Saber Hamidreza, Himali Jayandra J, Shoamanesh Ashkan, Beiser Alexa, Pikula Aleksandra, Harris Tamara B, Roubenoff Ronenn, Romero Jose Rafael, Kase Carlos S, Vasan Ramachandran S, Seshadri Sudha
From the Framingham Heart Study, MA (H.S., A.B., J.R.R., C.S.K., R.S.V., S.S.); Department of Biostatistics, Boston University School of Public Health, MA (A.B.); Division of Neurology, Department of Medicine, McMaster University/Population Health Research Institute, Hamilton, ON, Canada (A.S.); Department of Neurology, University of Toronto, Toronto, ON, Canada (A.P.); Geriatric Epidemiology section, National Institute on Aging, National Institute of Health, Bethesda, MD (T.B.H.); Friedman School of Nutrition Science and Policy, Tufts University School of Medicine, Boston, MA (R.R.); and Department of Neurology, Boston University School of Medicine, MA (H.S., J.J.H., A.B., J.R.R., C.S.K., R.S.V., S.S.).
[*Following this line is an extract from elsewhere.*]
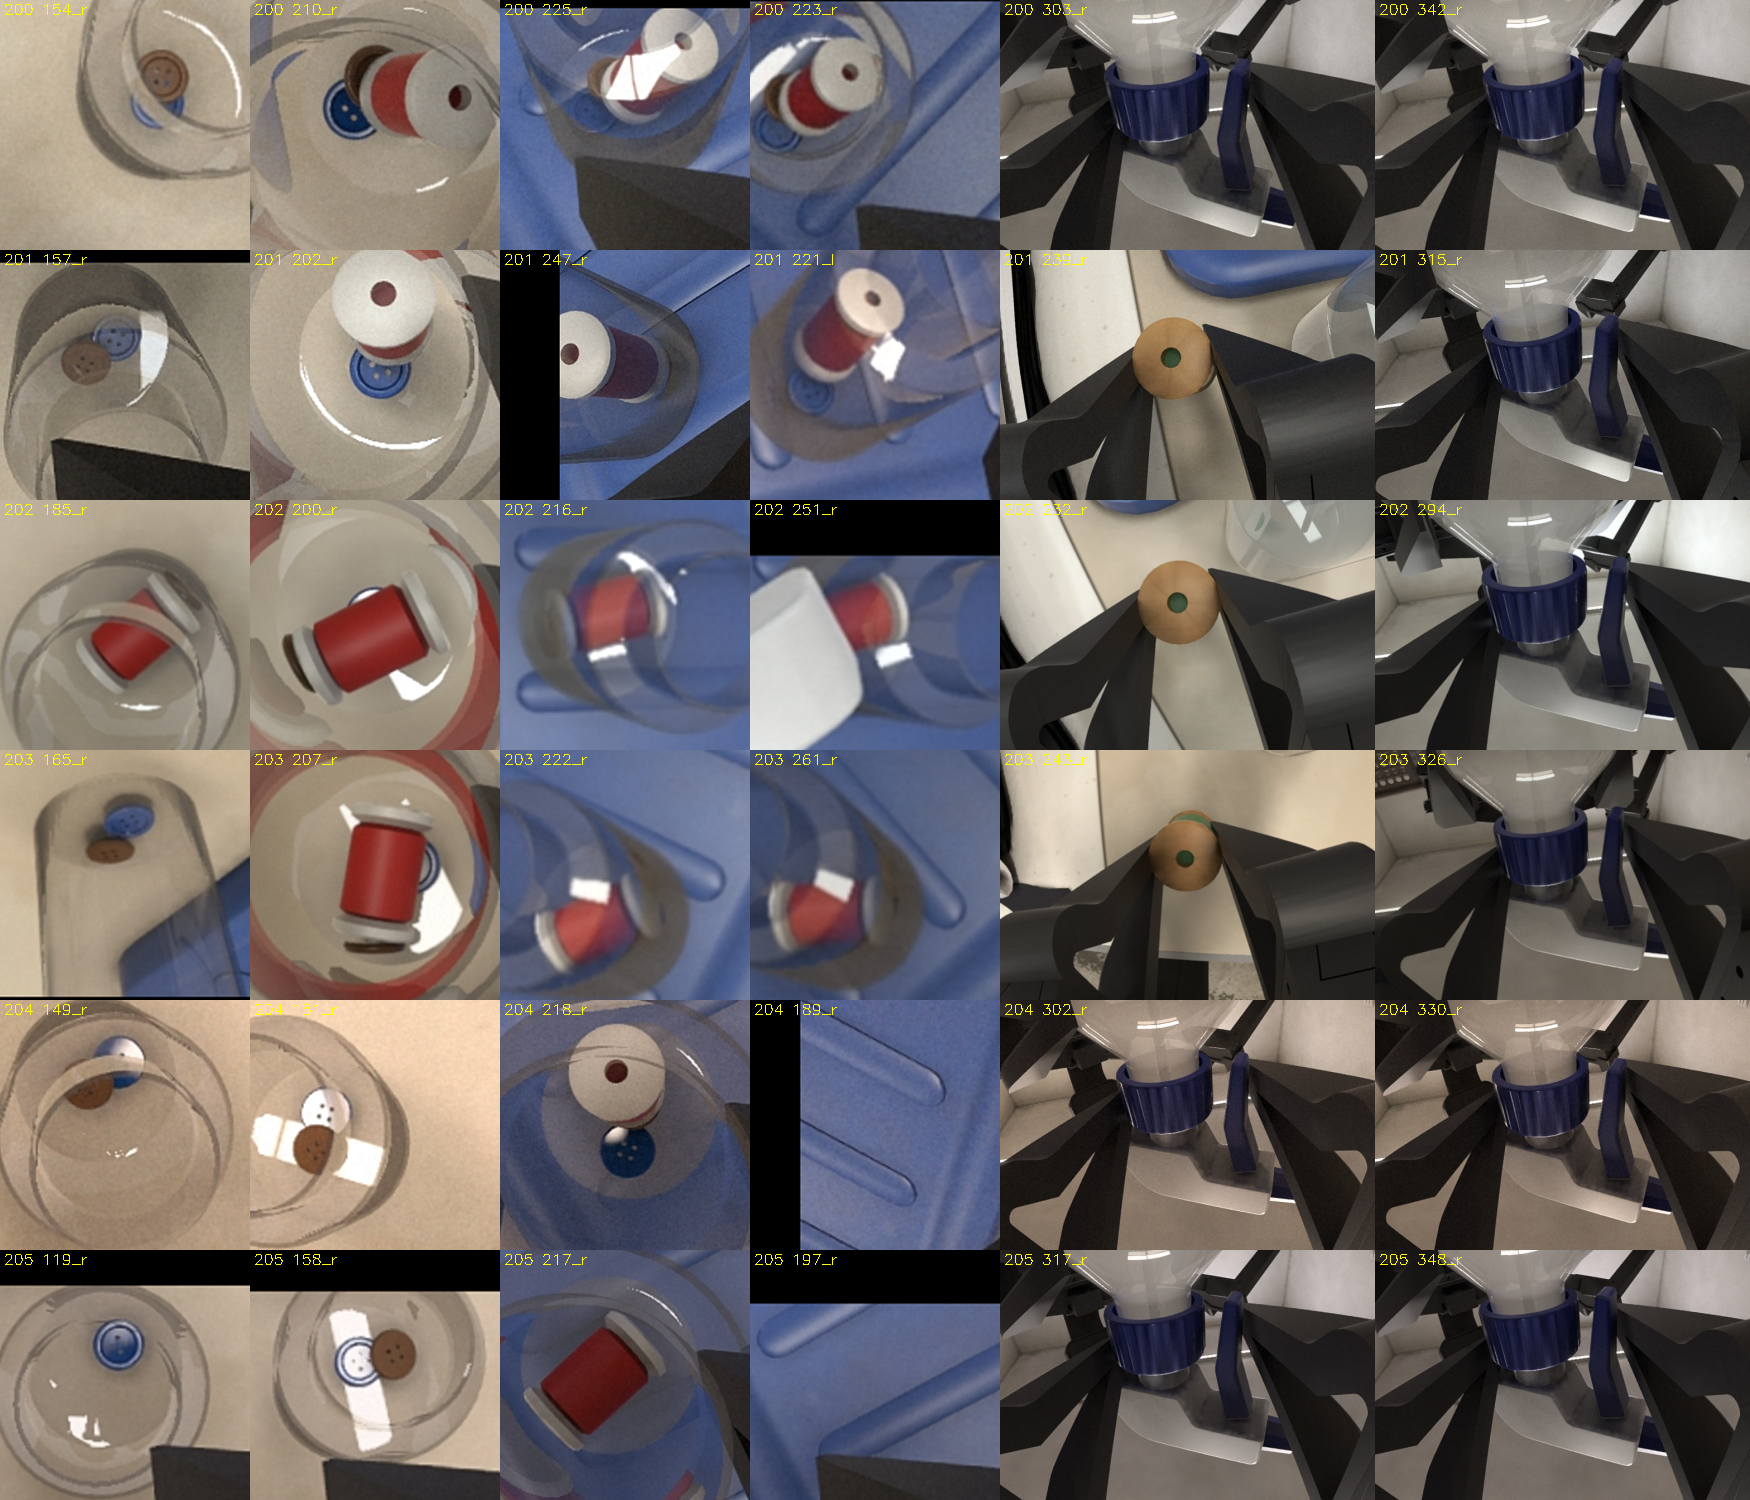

Stroke. 2015 Oct;46(10):2881-5. doi: 10.1161/STROKEAHA.115.009463. Epub 2015 Sep 3.
Leptin is a major adipokine that regulates weight balance and energy homeostasis. There is inconsistent evidence linking circulating leptin levels to risk of stroke. We tested the hypothesis that leptin levels are associated with risk of incident stroke in an elderly community based sample.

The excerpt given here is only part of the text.